An interesting example of this can be found in a Microsoft Research project called Falcon. This piece of software is designed to monitor the user’s mobile behaviour. Using as many contextual inputs as possible, it makes predictions as to what applications the user is likely to open next. This prediction then triggers the device to open the top three most likely applications in the background, so that when the user does tap to open, their loading time is significantly reduced.
Flexibility means responding. As we saw in the Falcon example, with a modifiable structure in place and the ability to sense changing contexts, flexible interactions respond accordingly. They do this in two major ways: form and function. Form means responding by changing an interaction’s shape, design, order or content, while function implies modifying an interaction’s ability, memory or behaviour.
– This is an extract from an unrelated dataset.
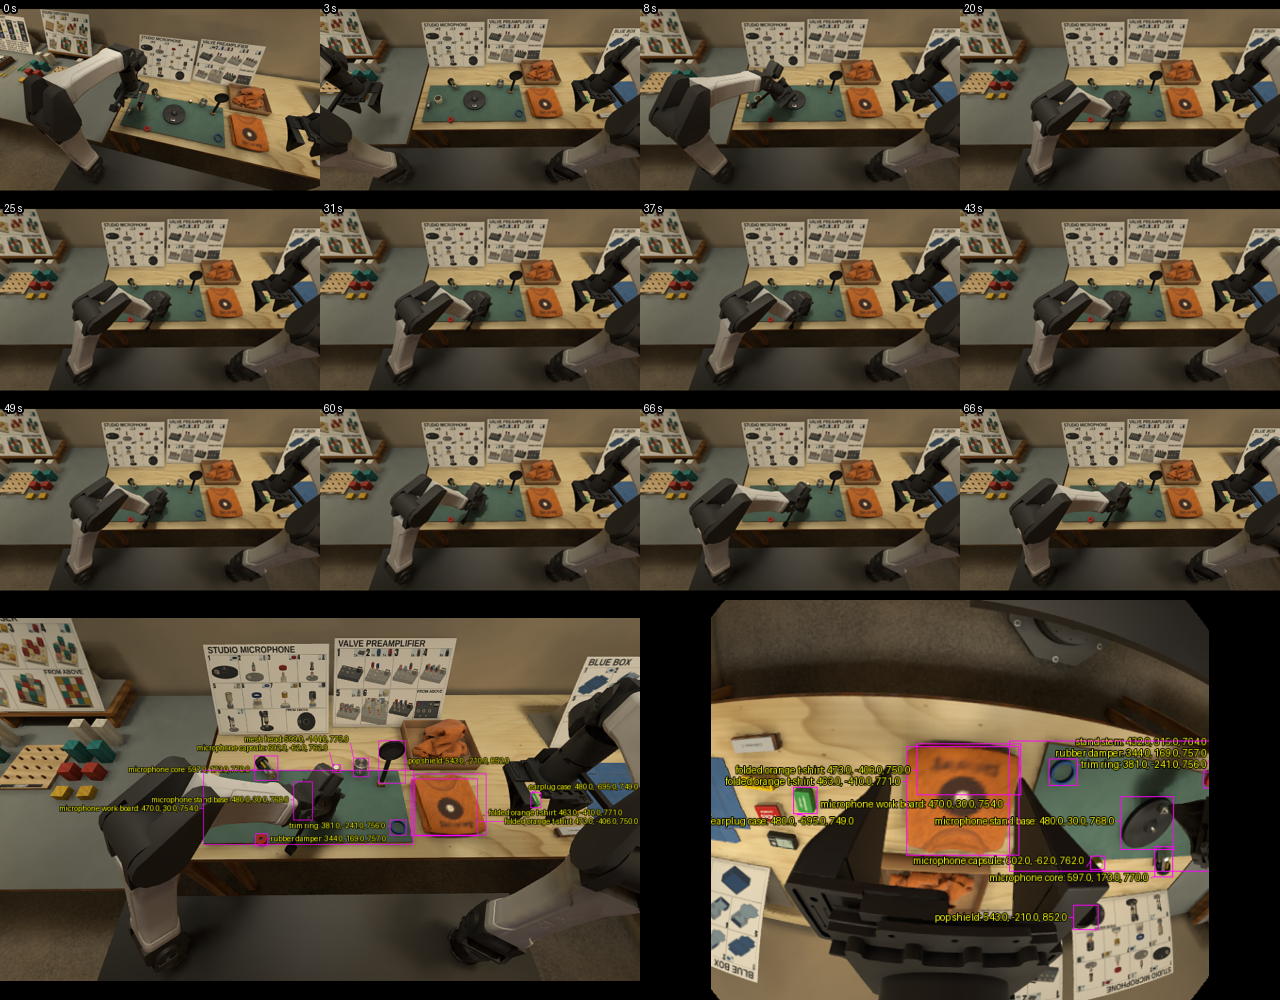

This is the level of feedback experienced by the user and often the only level of a flexible interaction that might be apparent to them.
Examples of this attribute can be seen in a variety of interactions and are the direct result of the other two key attributes. But perhaps the best example of this is NPR’s Content Management system, COPE or Create Once, Publish Everywhere. The principle of this approach is a content management system that structures content at a detailed level, so that it can be configured and reconfigured across multiple devices, context and mediums. With this structure in place, interactions are a direct response to the context at hand; a piece of content can be viewed in multiple contexts, responding to the constraints to satisfy user expectations and behaviours. While brilliant in execution, with time this approach could be extended further to absorb even more context and respond at an even deeper level.
Flexible Interactions are easily modified to respond to altered contexts; anticipating change, supporting user needs and extending experiences now and into the future.
Toward Flexible Interactions
I believe that this approach will guide decision making in a diverse ecosystem of technology and will extend the discourse beyond existing solutions. Ideally we can move beyond responsive and reapproach design challenges from a systematic perspective.
This article is based on my presentation of the same name which was originally presented at the Interaction13 Conference on January 30, 2013.